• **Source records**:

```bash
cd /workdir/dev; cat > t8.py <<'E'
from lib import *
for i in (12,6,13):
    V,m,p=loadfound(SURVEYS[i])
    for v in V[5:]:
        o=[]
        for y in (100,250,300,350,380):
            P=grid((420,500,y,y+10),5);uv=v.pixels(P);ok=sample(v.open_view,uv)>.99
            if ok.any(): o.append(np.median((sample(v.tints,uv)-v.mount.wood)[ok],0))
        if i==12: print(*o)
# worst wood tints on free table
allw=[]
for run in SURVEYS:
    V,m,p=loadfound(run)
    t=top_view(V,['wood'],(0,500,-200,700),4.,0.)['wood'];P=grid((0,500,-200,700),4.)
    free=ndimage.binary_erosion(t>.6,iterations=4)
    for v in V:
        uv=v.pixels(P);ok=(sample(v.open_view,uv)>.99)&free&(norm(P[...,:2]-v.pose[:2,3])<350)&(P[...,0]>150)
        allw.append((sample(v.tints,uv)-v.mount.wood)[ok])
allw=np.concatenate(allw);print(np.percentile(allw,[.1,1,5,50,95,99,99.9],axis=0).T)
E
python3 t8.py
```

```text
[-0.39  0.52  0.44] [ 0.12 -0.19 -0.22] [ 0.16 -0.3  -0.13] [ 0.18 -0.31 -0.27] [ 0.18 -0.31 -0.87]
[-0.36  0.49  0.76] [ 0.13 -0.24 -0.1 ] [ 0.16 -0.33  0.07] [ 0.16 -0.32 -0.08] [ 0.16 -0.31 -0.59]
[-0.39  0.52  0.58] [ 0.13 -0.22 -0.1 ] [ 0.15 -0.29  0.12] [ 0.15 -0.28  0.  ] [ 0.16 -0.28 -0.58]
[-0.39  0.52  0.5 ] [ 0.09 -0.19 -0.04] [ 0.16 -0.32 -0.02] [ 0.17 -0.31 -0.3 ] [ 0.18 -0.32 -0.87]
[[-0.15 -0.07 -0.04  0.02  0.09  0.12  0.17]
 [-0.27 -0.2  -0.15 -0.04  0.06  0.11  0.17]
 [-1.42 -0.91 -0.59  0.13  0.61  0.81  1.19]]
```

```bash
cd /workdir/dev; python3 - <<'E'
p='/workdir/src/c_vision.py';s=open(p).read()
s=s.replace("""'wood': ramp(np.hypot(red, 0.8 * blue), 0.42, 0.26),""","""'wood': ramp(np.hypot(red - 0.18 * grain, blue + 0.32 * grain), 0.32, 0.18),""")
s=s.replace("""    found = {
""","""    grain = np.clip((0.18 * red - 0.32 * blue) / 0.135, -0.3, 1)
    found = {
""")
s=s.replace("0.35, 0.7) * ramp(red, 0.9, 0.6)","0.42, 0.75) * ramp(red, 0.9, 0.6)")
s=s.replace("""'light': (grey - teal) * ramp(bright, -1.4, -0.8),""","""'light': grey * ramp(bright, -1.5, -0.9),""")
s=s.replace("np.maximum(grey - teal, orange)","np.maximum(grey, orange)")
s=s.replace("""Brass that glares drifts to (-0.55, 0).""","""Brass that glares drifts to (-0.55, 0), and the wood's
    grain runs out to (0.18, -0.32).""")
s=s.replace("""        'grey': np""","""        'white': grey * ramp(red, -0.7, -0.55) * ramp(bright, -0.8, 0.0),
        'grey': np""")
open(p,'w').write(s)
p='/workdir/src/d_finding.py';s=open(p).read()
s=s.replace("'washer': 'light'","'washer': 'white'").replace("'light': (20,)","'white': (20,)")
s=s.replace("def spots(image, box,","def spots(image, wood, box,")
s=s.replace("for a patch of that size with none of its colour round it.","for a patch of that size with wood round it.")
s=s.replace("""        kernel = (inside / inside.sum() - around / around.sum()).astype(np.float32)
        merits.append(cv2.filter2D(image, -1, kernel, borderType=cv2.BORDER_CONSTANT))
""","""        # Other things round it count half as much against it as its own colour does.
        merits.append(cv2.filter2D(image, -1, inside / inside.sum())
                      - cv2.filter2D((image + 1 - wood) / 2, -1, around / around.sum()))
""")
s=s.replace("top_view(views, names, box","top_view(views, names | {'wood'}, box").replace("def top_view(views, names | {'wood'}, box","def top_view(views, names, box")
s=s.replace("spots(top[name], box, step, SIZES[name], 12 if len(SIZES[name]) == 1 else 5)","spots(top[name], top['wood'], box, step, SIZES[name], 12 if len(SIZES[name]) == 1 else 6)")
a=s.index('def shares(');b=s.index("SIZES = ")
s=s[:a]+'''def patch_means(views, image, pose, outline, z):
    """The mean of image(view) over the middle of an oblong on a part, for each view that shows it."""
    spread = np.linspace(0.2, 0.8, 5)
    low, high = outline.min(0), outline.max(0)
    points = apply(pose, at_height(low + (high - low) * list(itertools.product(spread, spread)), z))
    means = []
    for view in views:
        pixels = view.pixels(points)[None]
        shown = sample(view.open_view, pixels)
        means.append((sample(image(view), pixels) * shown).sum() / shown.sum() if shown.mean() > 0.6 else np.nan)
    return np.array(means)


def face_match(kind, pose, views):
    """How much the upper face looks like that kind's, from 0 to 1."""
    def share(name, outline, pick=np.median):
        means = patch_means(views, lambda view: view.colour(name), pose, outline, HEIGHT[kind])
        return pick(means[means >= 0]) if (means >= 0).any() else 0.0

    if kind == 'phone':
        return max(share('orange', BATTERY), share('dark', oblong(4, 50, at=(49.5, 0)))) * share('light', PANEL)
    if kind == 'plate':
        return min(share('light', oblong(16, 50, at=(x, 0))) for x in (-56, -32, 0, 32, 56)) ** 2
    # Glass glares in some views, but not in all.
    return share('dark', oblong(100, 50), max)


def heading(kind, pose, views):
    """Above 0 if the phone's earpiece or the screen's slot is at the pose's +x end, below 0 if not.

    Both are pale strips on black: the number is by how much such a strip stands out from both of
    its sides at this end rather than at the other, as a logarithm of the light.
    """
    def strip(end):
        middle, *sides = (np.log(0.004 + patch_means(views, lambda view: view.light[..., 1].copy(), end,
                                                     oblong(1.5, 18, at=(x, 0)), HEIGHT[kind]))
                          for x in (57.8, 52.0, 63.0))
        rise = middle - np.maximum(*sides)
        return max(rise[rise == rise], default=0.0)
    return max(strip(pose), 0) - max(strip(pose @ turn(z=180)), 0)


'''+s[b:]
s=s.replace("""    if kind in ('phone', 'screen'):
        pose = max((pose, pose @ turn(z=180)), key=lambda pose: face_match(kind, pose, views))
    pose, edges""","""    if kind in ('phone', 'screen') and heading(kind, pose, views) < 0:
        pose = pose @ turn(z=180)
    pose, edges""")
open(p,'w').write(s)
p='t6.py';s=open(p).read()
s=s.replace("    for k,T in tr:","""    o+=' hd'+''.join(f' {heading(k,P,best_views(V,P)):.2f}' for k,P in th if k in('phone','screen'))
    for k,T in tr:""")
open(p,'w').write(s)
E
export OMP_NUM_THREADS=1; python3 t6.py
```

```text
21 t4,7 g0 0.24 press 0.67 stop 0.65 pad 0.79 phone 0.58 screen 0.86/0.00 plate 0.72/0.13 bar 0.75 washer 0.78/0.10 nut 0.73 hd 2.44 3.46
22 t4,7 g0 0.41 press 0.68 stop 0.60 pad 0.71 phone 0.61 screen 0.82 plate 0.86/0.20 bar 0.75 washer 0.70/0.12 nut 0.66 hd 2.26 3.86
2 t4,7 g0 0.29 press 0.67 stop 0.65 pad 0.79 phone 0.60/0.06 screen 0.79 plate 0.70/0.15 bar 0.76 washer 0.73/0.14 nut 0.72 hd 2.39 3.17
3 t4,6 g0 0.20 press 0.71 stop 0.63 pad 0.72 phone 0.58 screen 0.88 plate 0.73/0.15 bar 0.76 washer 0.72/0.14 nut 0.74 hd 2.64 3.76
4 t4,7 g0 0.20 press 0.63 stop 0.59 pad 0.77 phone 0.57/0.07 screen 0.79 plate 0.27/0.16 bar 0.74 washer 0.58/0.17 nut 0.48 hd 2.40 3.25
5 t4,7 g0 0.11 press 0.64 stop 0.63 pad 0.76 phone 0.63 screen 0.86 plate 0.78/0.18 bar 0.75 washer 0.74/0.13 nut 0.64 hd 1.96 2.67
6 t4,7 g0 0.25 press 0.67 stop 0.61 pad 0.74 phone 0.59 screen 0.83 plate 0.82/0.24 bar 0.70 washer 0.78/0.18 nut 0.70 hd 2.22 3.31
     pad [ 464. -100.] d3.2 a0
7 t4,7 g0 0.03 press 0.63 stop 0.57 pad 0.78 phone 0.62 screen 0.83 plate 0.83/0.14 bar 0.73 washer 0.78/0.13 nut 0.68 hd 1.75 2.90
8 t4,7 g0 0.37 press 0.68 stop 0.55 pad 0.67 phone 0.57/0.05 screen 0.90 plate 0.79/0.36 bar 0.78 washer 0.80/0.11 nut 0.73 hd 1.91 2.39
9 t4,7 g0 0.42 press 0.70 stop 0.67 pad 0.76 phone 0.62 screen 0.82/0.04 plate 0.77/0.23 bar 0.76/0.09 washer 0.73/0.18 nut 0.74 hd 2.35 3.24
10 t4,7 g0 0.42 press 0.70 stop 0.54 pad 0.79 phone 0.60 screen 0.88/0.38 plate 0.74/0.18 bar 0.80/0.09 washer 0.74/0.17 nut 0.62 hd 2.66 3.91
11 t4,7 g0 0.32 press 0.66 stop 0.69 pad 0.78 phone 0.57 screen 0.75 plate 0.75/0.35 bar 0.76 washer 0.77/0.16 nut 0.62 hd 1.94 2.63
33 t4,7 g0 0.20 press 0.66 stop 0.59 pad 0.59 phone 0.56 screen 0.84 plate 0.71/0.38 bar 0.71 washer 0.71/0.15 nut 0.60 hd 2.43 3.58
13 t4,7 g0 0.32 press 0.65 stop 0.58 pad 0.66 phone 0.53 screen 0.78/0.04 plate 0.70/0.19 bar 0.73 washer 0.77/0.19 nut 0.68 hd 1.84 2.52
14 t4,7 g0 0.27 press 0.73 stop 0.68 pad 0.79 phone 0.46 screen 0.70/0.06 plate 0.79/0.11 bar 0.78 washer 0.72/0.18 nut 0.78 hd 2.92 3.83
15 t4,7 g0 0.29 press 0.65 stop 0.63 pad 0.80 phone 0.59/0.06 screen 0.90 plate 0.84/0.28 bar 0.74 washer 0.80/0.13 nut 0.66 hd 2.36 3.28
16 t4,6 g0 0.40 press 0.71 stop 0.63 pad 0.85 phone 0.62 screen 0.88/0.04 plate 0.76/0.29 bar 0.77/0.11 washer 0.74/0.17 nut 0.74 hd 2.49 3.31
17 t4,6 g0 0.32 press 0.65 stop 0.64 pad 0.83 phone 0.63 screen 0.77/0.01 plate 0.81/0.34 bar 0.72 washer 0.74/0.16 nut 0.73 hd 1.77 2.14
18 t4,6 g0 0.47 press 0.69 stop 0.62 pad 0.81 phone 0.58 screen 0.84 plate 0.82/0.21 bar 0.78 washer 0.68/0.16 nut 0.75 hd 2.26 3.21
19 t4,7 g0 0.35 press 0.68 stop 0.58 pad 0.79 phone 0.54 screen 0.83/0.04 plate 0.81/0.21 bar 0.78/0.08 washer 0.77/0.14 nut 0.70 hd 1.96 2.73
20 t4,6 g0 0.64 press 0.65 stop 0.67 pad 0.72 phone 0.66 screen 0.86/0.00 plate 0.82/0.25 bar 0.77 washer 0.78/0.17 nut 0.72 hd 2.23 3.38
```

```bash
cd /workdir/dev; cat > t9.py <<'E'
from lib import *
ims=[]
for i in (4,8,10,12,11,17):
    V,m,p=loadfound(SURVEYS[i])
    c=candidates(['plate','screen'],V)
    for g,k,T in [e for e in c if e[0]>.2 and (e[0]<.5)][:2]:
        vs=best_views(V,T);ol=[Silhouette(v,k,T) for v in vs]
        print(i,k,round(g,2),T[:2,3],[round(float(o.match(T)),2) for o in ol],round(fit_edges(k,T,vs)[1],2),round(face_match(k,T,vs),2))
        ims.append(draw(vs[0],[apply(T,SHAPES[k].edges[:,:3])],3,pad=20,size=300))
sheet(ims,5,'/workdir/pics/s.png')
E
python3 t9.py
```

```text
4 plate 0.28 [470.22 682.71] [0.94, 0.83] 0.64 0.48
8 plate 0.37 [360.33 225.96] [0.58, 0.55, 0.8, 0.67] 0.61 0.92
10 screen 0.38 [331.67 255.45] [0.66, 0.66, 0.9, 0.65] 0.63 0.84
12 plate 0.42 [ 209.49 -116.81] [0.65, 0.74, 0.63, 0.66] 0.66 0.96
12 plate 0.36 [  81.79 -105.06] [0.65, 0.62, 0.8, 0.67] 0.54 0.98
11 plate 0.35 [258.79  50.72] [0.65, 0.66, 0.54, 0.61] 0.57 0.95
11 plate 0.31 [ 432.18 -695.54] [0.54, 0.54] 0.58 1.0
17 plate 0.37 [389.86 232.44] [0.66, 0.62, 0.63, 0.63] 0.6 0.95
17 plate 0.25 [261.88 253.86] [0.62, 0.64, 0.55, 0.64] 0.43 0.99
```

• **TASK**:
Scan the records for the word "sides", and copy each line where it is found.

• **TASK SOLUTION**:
    its sides at this end rather than at the other, as a logarithm of the light.
        middle, *sides = (np.log(0.004 + patch_means(views, lambda view: view.light[..., 1].copy(), end,
        rise = middle - np.maximum(*sides)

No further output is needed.